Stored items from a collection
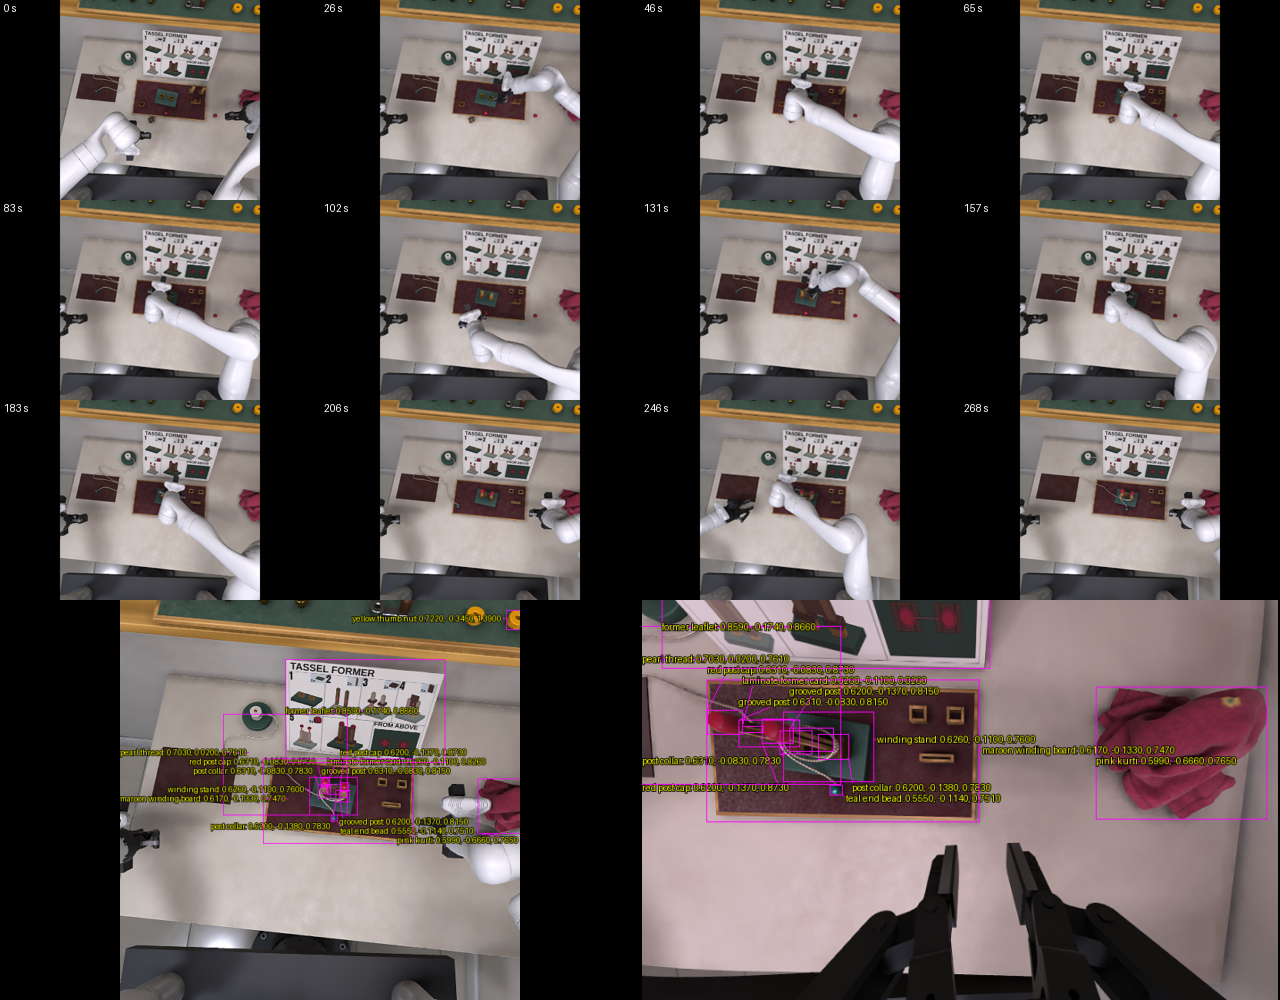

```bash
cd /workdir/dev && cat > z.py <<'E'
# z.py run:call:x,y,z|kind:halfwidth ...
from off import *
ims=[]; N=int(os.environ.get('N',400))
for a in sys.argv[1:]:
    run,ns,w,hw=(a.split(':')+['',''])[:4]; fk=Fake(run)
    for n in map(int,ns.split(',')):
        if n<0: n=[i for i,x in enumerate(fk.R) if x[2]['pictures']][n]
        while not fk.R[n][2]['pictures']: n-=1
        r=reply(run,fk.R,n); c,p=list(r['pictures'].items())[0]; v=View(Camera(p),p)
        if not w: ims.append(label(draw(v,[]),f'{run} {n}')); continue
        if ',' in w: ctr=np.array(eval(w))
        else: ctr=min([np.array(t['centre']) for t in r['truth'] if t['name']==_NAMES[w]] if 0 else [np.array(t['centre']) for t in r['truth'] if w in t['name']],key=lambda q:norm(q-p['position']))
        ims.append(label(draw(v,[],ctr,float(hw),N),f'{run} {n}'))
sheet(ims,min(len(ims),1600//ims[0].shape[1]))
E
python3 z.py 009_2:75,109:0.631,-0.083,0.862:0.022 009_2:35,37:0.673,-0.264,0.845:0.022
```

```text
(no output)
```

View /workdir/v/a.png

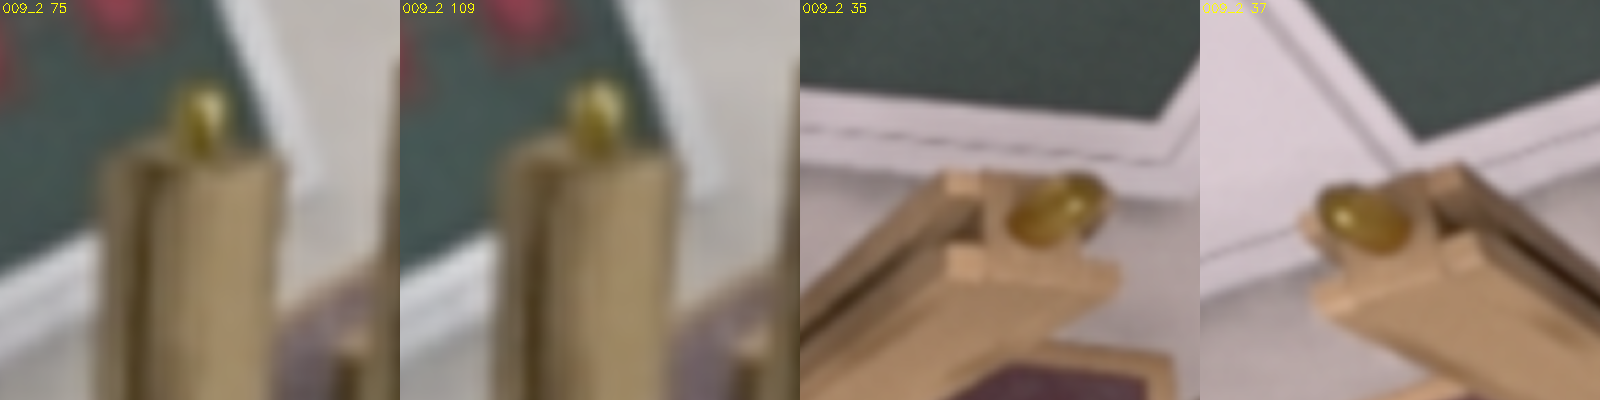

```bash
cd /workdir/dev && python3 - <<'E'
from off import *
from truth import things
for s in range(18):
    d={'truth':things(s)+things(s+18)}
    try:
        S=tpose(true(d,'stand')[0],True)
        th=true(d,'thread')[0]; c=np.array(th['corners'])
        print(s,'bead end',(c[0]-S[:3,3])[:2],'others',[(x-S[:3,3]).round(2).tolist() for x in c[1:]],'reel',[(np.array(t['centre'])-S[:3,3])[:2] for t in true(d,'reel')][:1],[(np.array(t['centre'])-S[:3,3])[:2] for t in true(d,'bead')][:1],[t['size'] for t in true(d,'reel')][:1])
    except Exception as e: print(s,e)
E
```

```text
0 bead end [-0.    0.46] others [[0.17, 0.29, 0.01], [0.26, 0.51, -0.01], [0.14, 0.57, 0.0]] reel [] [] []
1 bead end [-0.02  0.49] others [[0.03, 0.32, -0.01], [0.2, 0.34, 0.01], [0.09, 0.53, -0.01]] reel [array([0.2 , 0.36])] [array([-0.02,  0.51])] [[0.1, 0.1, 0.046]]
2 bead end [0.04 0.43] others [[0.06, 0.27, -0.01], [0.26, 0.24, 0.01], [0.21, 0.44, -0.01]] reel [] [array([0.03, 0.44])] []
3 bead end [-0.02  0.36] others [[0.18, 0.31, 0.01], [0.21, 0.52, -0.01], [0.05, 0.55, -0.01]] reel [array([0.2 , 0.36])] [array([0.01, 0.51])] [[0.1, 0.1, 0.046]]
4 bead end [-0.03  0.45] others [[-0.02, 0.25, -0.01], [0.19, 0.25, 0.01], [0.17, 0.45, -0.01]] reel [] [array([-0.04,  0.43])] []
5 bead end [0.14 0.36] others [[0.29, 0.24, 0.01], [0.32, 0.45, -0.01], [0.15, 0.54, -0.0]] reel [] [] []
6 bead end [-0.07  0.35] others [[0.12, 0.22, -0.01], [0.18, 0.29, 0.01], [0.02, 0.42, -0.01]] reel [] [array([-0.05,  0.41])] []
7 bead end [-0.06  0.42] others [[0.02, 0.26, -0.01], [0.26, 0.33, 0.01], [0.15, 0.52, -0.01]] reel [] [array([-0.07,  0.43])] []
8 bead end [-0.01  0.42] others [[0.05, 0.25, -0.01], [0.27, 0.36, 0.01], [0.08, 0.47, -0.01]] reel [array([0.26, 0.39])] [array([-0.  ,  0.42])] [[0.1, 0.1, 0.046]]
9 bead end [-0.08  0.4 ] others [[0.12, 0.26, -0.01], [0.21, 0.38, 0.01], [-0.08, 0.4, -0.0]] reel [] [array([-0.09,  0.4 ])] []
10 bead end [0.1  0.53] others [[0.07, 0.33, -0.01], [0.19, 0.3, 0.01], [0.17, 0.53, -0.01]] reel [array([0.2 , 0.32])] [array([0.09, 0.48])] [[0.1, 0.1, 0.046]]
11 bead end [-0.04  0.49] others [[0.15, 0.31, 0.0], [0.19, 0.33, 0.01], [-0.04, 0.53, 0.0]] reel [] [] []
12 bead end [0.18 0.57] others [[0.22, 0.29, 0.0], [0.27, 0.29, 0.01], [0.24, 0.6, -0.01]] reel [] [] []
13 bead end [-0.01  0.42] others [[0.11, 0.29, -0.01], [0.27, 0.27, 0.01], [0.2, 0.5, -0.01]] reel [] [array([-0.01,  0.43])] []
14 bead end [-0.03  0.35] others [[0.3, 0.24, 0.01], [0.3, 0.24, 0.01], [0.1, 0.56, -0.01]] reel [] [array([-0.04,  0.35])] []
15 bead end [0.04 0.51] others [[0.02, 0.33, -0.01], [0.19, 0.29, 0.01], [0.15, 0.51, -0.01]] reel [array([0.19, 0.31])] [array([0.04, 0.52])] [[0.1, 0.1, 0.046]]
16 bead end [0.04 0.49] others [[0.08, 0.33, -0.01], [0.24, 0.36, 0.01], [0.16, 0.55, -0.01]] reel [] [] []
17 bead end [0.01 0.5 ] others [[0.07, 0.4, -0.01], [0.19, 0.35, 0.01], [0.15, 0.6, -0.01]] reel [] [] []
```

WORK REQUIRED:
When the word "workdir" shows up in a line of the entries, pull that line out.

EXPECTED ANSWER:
cd /workdir/dev && cat > z.py <<'E'
View /workdir/v/a.png
cd /workdir/dev && python3 - <<'E'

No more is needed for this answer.